Bell does put some Bible references to suffering in his book, and we are reminded that the apostle Paul suffered, having nothing but possessing everything (p 94). This brings up more short stories--of Rwanda, AIDS, David Letterman, Warren Zevon, and how when we suffer we become grateful for what we formerly took for granted. Such as the unemployed Argentineans that Bell observed in his travels who sang with passion. This was solidarity and hope. Not in God, but in their poverty and suffering.
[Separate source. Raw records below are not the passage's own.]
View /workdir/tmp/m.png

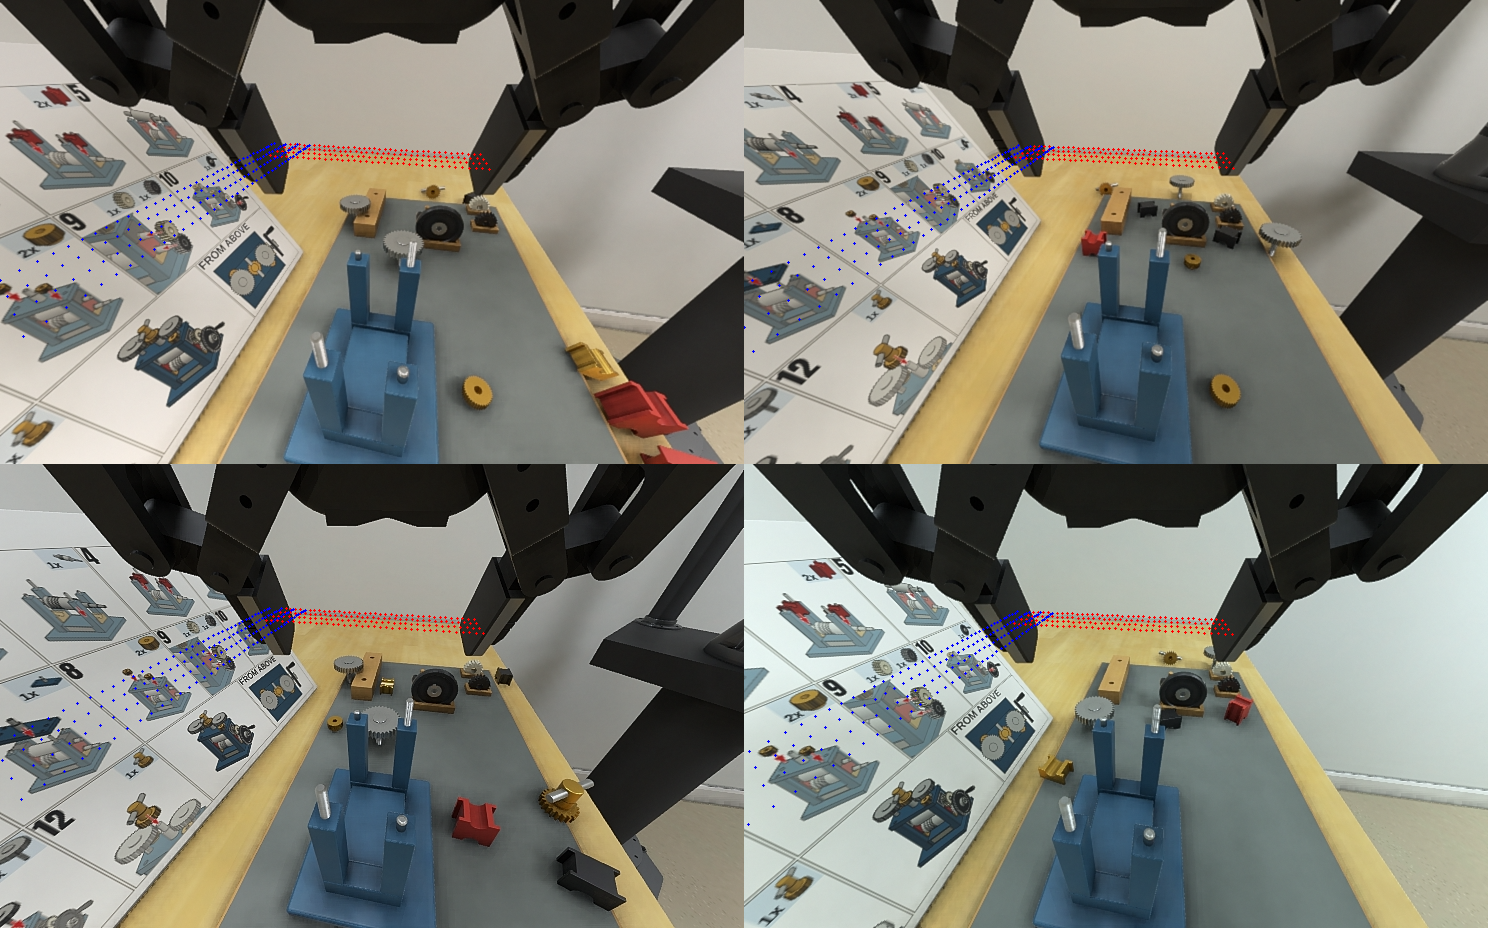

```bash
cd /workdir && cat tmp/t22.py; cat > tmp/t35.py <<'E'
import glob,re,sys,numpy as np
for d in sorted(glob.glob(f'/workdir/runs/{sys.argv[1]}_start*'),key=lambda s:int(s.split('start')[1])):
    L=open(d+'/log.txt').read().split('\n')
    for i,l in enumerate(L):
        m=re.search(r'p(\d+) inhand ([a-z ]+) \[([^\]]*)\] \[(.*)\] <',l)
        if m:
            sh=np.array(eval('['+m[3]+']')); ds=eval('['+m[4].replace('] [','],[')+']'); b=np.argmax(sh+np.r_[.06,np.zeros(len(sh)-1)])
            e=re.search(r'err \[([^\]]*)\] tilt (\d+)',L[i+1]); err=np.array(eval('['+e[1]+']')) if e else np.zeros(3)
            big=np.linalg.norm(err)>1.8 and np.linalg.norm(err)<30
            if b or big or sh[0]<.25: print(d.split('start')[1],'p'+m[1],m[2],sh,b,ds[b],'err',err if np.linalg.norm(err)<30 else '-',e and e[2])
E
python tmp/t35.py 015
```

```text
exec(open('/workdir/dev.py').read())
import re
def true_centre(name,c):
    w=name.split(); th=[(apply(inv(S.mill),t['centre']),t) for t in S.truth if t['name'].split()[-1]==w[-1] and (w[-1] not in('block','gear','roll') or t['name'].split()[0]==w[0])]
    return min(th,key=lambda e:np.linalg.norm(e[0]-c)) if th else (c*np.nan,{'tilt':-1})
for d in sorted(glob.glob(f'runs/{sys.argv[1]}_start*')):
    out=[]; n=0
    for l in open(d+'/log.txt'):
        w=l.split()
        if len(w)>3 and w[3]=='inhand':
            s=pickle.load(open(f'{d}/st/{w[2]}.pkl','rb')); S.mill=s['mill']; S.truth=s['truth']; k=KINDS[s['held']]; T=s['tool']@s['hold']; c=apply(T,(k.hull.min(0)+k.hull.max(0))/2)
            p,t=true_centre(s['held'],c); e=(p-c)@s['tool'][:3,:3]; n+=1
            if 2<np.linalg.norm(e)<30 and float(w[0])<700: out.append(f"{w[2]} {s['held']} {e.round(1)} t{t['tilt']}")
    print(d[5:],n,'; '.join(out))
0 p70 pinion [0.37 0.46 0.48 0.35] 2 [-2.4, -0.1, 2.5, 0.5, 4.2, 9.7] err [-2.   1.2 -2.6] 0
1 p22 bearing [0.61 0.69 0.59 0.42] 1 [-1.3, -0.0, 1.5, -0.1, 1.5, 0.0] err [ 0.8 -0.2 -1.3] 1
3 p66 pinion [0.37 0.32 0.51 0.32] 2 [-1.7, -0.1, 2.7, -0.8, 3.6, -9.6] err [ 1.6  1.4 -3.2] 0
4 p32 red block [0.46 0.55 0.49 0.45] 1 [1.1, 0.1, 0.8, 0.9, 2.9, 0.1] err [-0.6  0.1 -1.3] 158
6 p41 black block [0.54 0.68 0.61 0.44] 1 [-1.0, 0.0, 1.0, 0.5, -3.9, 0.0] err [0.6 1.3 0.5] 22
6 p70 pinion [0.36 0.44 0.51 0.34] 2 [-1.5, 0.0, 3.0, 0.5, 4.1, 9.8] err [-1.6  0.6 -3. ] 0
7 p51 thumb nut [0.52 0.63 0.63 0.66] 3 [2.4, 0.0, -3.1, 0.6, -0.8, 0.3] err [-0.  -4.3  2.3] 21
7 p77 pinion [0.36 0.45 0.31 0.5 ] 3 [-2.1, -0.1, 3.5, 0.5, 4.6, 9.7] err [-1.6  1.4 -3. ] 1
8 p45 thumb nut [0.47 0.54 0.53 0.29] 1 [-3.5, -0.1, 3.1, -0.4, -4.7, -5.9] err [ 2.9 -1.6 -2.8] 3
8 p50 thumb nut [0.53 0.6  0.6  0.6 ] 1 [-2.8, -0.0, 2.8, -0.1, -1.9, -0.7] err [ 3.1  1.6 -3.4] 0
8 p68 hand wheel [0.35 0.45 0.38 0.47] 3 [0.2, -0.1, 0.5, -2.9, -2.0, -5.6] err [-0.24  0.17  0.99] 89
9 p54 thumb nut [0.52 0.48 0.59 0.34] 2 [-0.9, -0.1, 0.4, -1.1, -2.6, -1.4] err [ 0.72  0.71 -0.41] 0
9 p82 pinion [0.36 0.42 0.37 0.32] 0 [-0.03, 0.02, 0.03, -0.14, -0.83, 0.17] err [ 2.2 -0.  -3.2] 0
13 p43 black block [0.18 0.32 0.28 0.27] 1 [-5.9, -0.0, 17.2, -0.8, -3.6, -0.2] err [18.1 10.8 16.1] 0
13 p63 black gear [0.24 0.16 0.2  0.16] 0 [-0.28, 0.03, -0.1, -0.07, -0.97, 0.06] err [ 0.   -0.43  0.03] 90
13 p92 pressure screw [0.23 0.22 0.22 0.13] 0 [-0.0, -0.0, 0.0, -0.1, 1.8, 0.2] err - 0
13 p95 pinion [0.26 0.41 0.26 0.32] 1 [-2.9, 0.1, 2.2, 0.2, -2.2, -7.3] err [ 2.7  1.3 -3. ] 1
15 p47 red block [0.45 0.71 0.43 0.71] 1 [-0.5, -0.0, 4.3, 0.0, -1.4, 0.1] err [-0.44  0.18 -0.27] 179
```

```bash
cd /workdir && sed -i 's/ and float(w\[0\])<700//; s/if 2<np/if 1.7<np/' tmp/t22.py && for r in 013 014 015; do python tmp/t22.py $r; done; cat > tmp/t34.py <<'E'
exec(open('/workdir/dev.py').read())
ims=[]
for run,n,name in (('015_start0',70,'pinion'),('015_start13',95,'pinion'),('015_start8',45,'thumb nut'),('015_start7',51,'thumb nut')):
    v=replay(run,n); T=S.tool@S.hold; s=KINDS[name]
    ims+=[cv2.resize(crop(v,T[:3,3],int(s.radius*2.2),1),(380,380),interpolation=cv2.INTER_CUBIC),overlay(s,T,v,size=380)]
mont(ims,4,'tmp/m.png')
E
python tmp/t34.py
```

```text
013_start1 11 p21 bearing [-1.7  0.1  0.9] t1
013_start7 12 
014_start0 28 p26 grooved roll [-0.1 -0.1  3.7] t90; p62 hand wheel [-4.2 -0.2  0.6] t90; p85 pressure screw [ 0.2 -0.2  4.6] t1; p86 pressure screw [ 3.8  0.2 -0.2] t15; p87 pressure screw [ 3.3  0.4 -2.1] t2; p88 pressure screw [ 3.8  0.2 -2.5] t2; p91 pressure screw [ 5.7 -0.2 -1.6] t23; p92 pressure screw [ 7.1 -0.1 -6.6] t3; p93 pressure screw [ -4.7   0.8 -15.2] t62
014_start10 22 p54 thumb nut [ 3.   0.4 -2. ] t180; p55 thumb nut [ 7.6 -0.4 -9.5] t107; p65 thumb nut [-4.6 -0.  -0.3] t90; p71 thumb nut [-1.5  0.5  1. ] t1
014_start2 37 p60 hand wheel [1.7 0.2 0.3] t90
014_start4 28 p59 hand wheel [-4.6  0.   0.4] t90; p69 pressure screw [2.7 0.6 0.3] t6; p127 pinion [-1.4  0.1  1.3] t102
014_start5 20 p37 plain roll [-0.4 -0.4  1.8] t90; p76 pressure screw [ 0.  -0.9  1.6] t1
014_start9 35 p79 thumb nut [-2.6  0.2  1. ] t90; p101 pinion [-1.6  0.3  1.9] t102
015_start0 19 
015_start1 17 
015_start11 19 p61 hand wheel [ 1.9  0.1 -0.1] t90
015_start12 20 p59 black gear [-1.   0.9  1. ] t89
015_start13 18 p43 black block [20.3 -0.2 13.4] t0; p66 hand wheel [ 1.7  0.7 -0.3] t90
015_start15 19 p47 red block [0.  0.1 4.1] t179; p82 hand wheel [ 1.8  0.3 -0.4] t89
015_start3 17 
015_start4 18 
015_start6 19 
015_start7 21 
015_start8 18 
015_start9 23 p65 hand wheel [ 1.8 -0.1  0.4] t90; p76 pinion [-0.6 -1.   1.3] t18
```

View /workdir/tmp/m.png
On page 115 of Drops Like Stars, Bell quotes Franciscan priest and contemplative mystic Richard Rohr who tells of the native Americans who have a tradition of leaving a blemish in the rug they are weaving because that's where the spirit enters. Bell repeats this idea, saying it's in the blemish that the Spirit enters, relating this to coming to the end of ourselves through pain, and God turning our fragments into something new that we could never create on our own. Bell concludes that "it turns out that a Navajo rug and a Roman cross have a lot in common" (p 117).

Speaking of Richard Rohr, it is not unusual for emergent writers to turn to Rohr. His beliefs fit very well together with those in the emerging camp. In a Lighthouse Trails report on Mike Erre's book, Death by Church, it states:

Rohr is the founder of the Center for Action and Contemplation. His spirituality would be in the same camp as someone like Matthew Fox (author of The Coming of the Cosmic Christ) who believes in pantheism (God is all) and panentheism (God in all). Rohr wrote the foreword to a 2007 book called How Big is Your God? by Jesuit priest (from India) Paul Coutinho. In Coutinho's book, he describes an interspiritual community where people of all religions (Hinduism, Buddhism, and Christianity) worship the same God.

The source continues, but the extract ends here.